Character Analysis
Tevye's oldest daughter sets the example for the rest of her sisters by rejecting a wealthy but yucky arranged marriage in favor of a poor local tailor that she loves.
Here we have the best-case scenario for what happens if you throw away the whole arranged marriage thing and make your own decision about your future. She might shock her dad by announcing that she would rather be a servant than marry grody old Lazer-Wolf, but Tzeitl still gets off pretty much scot-free.
Motl the tailor is a good and decent dude, and their true love for each other seems to really help them through the relative poverty that they experience. Check out their mega-happy ending:
The couple, blessed be His name, is living happily. He is a tailor, goes around Boiberik from one dacha to the next picking up work, while she is busy day and night cooking and baking and washing and scrubbing, carrying water from the well, barely a piece of bread in the house. […] I talk with her, and she says she is happy as can be as long as her Motl is healthy. (4.146)
So, besides the spooky foreshadowing that Motl (spoiler alert) might not be so healthy down the road, what's awesome here is that even though Tevye is kind of teasing the two of them for being so poor, he describes their life like an updated version of what Tevye and Golde have. They've got a partnership and divided responsibilities, just like Tzeitl's parents.
But notice that we never really see Golde's point of view about Tevye (although we sure can hazard a guess about how she feels, especially after he loses all their money… ).
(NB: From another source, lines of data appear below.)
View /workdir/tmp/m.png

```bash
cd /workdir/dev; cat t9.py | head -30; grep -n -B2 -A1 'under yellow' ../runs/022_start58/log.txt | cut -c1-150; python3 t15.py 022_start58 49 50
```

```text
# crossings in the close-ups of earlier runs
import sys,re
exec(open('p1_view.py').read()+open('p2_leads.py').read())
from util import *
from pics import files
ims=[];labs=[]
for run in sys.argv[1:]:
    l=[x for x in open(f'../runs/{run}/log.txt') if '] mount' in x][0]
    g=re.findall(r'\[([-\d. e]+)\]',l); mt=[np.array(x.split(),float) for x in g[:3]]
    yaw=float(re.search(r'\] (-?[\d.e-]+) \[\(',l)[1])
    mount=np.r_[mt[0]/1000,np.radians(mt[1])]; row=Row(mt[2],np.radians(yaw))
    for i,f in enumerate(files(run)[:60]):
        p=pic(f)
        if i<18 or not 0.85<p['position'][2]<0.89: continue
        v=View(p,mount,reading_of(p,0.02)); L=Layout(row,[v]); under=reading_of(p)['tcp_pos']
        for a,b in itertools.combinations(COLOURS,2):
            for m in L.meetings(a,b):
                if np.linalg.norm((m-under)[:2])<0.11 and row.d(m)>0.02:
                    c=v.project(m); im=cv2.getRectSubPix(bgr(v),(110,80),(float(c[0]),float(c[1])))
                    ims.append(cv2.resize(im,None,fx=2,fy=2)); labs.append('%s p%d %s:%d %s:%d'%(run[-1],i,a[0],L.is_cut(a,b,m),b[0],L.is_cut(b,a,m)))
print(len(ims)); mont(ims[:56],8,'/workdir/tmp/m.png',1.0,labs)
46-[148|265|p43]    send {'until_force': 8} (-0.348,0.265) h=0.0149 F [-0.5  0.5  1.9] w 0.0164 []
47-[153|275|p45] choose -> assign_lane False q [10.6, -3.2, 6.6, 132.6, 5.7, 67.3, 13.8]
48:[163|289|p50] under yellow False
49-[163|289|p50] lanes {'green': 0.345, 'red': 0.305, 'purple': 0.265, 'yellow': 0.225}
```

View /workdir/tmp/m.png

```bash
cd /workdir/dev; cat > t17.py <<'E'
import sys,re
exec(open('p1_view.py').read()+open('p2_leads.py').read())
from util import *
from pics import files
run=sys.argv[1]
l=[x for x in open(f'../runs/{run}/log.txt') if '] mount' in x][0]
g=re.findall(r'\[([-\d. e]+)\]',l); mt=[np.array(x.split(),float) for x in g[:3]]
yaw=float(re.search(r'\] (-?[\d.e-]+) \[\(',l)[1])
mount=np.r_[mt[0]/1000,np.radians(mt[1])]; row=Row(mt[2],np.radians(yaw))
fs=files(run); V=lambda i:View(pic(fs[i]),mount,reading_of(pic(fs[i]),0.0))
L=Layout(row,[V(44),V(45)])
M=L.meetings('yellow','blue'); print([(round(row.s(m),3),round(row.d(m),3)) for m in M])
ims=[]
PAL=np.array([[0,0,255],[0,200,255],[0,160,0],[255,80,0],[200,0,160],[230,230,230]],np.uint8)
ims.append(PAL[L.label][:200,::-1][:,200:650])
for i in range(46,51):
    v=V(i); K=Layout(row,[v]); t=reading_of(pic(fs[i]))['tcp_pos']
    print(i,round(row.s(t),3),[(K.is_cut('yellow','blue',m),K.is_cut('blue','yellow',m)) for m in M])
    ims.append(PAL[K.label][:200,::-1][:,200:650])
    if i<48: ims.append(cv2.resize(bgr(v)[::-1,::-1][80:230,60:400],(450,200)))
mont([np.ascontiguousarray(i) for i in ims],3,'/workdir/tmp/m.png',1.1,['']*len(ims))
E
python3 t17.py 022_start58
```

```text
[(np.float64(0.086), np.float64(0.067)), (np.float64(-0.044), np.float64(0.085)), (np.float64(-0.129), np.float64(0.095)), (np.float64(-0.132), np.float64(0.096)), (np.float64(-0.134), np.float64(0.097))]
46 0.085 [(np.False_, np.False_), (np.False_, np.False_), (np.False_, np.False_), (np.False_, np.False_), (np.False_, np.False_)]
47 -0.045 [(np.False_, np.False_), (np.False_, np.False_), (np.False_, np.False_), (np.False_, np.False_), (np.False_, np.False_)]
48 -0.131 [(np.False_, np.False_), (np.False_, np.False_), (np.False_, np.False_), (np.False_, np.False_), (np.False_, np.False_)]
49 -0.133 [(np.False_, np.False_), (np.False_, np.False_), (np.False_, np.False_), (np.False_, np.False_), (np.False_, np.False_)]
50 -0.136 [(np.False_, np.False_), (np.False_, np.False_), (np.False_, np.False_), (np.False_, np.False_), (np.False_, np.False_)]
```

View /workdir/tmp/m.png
With Tzeitl, we actually get her perspective on the marriage, even if it's still filtered through Tevye's voice. The fact that we're seeing stuff through her eyes already shows how much more equal their relationship is—definitely an improvement, we would say, over what she grew up with.
"Improvement" is really all it is, though. Compared to her sisters, Tzeitl just takes a teeny baby step in the direction of the future. After all, Motl is Jewish, is a local boy, and he still comes to ask Tevye for permission. Except for the forget-the-matchmaker business, not all that far removed from what would have happened in Tevye's own generation.